After all of this evening’s lightsaber talk, I decided that I needed to read up a bit. In looking up the actual definition (because, truth be told, when I started to write this post I spelled it “Light Sabor” because that is how little I know), I found that a lightsaber is, “a fictional energy sword…that projects a brightly lit energy blade.” Don’t ask me who uses a lightsaber as a weapon (Jedis? Darth Vader? I have no idea!) but it’s energy blade “can cut, burn, and melt through most substances with little resistance.”
So, basically, it is pretty badass.
And that is when it hit me: My son is a human lightsaber. He is a force of nature; he has boundless energy; when he has his mind set on something, you do not want to get in his way;
he is light, to me.
He is the kid who gets grass stains on his knees (even in a mini tuxedo, I recently found out). He is the kid who puffs up his chests and defends himself or, more prominently, his sister. He is the kid who made me whole in a way that I did not expect.

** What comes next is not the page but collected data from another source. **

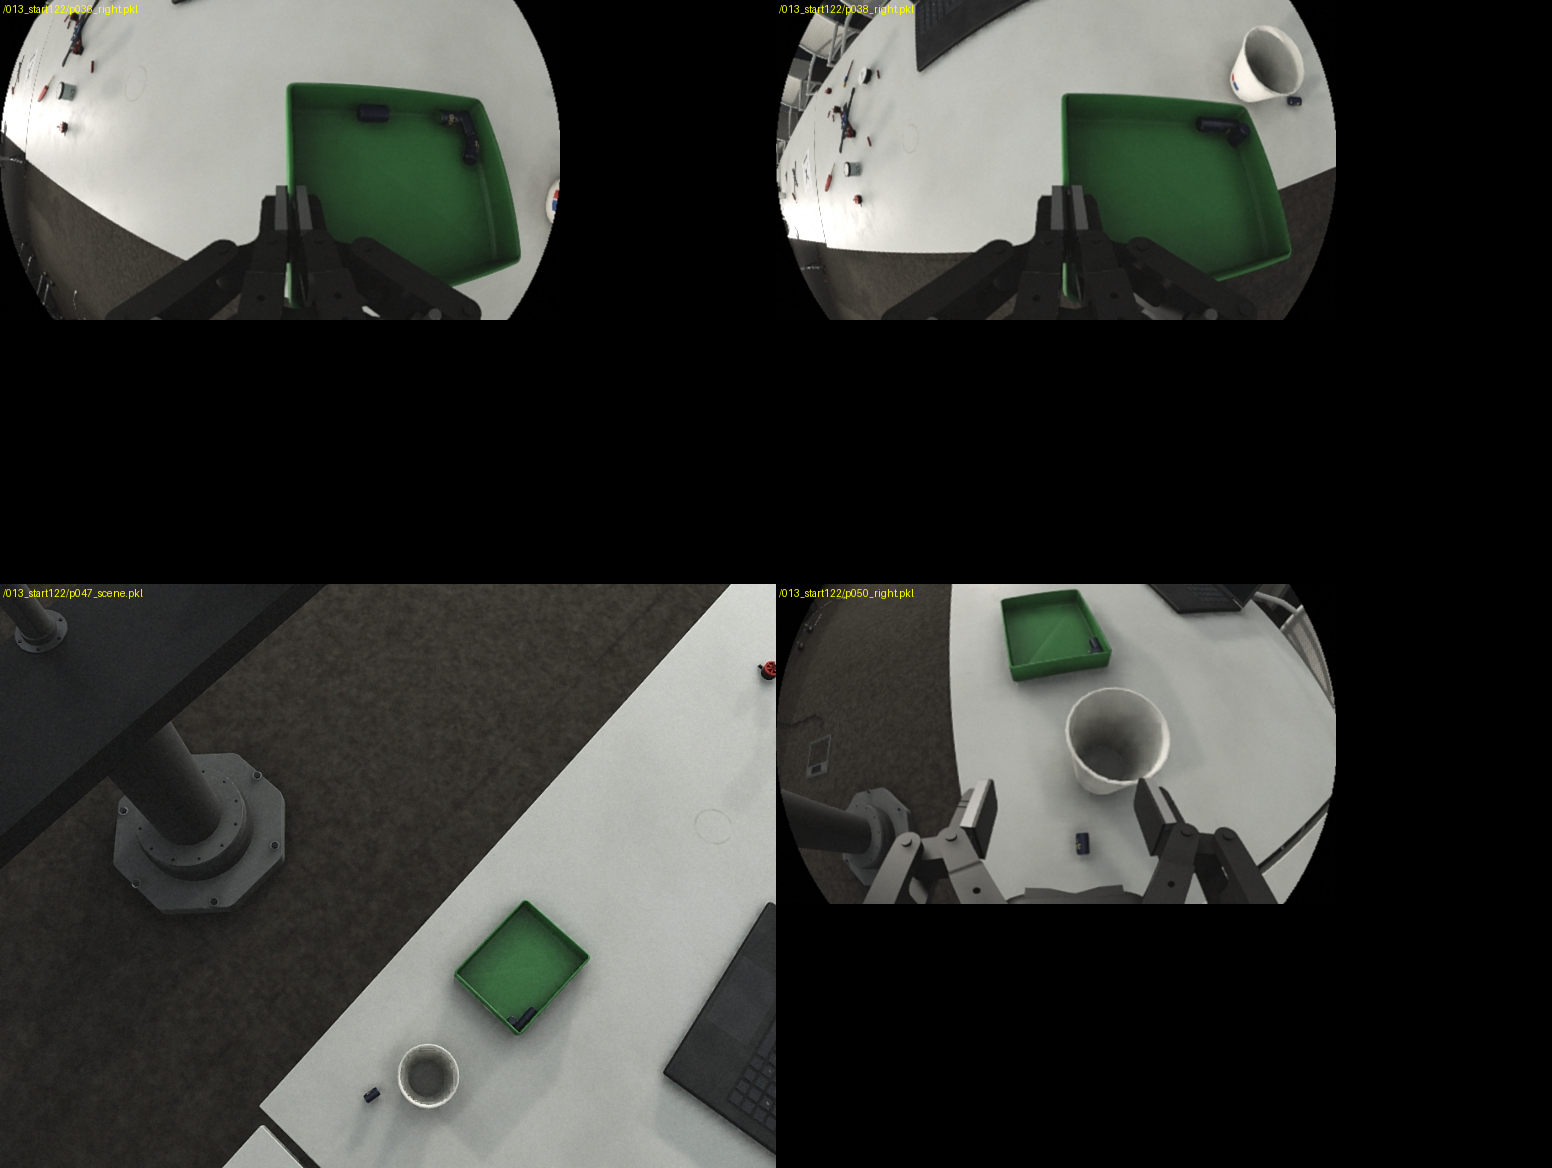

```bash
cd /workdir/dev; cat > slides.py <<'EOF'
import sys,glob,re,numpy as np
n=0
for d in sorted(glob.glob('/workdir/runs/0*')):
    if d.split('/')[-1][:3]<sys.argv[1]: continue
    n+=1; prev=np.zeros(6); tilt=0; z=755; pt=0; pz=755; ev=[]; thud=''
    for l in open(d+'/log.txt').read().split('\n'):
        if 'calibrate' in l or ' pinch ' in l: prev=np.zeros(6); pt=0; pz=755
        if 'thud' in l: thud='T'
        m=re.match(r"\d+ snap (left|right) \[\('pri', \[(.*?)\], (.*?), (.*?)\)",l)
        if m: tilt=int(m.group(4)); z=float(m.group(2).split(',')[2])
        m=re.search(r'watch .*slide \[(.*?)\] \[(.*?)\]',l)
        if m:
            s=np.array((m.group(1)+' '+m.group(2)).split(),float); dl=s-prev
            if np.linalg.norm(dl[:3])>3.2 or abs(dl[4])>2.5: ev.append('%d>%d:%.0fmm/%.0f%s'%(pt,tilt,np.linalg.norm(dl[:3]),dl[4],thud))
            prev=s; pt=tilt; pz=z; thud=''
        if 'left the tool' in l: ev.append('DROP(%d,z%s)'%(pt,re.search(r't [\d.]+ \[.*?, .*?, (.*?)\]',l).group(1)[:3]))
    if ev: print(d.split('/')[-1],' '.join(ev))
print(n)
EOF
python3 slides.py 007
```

He is the kid who, as I type, is singing with his sister, in bed, under the covers, before they fall asleep together, their long limbs tangled together in their slumber.
Today was a bit of a hard day. But, instead of leaning in to the upset we let it out, hopefully freeing him from all of his lightsaber related woes.
Who knows what tomorrow will bring, as if I have learned anything about this child it is to expect the unexpected.
But, now I have a new context. He is a beam of energy. He is powerful. He is strong. He has been through so much and is still tough as nails. He is a lightsaber.
And this little light(saber) of mine?
It is such an honor to watch him shine.